Sunday, September 5, 2010

Momofuku Fried Chicken

I've seen so many great comments / reviews about Momofuku (not the Ramen creator, but David Chang's restaurants) and have been longing to try its dish. Nevertheless, New York is not exactly near from Copenhagen and albeit in plan, I didn't manage to put down an actual plan to visit the city yet. Dying to try the dish, I looked up some Momofuku dishes and find the most executable one to try out.
Momofuku fried chicken
Why executable? None of Momofuku's recipe requires less than half a day preparation, some even requires a few days of preparation, I'm so defeated just by reading the recipe. Normally if I fried chicken, I'll just marinate the chicken overnight & throw it into my deep fryer but the Momofuku fried chicken recipe seems achievable with stunning result, hence my first Momofuku attempt.

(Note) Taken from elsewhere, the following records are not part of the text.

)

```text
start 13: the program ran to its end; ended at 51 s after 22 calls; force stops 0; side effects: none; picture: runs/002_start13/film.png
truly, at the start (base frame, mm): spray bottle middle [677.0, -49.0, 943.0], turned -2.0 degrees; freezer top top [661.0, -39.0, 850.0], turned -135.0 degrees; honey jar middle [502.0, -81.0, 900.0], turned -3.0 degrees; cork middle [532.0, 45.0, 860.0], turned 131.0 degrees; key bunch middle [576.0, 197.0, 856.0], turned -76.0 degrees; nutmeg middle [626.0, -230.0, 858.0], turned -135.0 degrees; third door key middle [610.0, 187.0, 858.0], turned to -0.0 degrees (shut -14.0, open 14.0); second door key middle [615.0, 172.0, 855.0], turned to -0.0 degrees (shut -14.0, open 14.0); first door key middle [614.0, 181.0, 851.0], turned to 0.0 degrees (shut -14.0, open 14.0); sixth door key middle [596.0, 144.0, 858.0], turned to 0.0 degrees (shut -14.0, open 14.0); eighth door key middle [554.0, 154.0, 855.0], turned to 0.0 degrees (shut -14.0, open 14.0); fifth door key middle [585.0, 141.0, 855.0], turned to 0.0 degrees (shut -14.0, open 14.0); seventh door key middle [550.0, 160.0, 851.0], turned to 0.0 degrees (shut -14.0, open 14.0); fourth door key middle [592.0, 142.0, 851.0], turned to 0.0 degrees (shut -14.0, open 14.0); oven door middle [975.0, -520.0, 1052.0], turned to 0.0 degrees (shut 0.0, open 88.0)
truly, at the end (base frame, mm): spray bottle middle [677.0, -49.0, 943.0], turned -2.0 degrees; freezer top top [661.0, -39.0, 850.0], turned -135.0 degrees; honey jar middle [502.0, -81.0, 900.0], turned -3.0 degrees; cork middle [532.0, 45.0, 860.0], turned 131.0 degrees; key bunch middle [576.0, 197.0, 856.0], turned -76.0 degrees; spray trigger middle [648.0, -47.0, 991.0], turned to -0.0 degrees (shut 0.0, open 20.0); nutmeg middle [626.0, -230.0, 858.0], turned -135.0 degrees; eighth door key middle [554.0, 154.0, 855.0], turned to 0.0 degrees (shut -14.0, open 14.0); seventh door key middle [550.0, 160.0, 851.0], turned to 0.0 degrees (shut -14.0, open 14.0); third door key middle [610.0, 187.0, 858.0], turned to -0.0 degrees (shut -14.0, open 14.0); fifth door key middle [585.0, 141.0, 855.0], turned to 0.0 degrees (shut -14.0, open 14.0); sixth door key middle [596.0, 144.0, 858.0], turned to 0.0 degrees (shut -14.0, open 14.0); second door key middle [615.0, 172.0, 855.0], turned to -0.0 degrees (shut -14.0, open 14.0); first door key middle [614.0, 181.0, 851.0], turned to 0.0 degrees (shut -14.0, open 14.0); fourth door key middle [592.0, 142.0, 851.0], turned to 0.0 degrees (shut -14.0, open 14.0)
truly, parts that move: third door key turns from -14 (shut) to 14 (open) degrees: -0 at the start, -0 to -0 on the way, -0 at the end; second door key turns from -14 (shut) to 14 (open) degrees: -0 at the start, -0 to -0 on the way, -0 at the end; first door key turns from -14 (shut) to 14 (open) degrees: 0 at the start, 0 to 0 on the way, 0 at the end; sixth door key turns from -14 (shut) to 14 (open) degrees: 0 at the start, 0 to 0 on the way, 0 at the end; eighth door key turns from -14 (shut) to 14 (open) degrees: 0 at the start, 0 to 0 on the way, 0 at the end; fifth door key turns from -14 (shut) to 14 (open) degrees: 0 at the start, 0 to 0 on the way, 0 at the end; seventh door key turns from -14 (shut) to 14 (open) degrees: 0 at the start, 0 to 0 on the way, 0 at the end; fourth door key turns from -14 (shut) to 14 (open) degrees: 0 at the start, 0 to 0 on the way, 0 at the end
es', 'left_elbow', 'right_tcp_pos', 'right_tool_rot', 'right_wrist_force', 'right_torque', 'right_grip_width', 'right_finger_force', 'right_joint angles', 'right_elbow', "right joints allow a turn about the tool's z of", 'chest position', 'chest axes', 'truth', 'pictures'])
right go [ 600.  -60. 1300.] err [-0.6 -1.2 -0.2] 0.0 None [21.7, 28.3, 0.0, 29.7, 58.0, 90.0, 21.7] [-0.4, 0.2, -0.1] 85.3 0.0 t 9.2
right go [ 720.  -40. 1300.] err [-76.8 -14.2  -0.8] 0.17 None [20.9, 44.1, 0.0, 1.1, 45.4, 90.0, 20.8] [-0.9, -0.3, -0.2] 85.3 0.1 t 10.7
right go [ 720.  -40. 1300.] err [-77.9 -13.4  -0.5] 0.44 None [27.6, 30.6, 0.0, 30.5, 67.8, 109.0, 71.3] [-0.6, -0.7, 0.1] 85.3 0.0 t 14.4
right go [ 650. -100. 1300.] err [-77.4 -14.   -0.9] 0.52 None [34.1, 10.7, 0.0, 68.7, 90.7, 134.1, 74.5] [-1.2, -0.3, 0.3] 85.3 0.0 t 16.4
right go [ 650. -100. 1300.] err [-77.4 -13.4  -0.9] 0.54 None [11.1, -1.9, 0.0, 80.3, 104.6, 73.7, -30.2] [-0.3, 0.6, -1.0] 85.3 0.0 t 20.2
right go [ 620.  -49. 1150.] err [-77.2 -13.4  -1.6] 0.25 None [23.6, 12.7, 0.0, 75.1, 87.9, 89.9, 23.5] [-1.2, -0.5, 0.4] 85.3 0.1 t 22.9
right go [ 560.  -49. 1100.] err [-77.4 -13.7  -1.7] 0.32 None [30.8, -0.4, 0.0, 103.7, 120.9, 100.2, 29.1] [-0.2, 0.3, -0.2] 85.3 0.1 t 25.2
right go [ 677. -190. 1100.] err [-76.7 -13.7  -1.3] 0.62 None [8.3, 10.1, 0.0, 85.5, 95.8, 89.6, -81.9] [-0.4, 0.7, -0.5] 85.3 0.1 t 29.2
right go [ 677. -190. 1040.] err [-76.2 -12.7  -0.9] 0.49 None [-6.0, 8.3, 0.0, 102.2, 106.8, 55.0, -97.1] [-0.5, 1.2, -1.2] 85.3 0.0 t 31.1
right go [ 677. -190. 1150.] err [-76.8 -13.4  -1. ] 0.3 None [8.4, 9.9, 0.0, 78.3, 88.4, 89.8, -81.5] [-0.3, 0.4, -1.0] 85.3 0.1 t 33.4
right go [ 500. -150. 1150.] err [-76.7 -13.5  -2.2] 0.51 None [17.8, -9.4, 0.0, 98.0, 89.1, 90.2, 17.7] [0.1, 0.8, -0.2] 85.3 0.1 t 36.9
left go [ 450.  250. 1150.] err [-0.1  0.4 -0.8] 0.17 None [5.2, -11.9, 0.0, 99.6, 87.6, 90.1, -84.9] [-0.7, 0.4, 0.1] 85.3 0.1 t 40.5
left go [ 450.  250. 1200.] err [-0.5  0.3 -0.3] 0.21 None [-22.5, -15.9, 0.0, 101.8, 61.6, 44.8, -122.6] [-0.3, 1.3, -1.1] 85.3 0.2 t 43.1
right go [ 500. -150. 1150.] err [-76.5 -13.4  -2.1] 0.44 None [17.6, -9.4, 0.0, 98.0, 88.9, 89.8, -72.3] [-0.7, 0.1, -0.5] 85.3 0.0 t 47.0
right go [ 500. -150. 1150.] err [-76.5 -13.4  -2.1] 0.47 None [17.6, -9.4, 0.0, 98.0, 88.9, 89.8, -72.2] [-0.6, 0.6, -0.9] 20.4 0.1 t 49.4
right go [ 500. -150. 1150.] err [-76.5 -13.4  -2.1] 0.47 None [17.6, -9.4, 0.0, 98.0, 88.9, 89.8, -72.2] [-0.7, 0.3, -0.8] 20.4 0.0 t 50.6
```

I used 6 chicken drumsticks, brine them in water, sugar & salt liquid in container for 2hours in fridge, then steam them for about 40minutes until cooked. The cooked drumsticks are then chilled in fridge overnight on rack (or at least 2 hours) to make sure the skin is dried. The chicken is taken out from fridge at least 30 minutes before frying (to bring it to room temperature) and then fried in a deep fryer of 185ºC, turning once until the skin is deep brown and crisp (about 6 - 8 minutes).
Brined, steamed chicken drumstick on a rack
I have pre-made some octo vinaigrette sauce made of finely chopped garlic, ginger, sugar, bird's eye chilli, rice wine vinegar, sesame oil, cooking oil and soy sauce; which is said to taste good with everything (proven) except ostrich egg by David Chang. The fried drumsticks taste good on its own, crispy skin, oh...I can eat a lot of those; tossing them in octo vinaigrette brings the drumstick to another level, it's heavenly. Finger tripple licking good.

Octo vinaigrette sauce

My verdict: although the recipe is time consuming but the result is well worth the effort. Mr.T thinks fried chicken should be done that way!!  :)

In face, the sauce was so good that I refuse to throw the leftovers away. I brine some chicken breast, deep fried them, heat the sauce in a sauce pan and toss in the chicken. Result? Wonderful.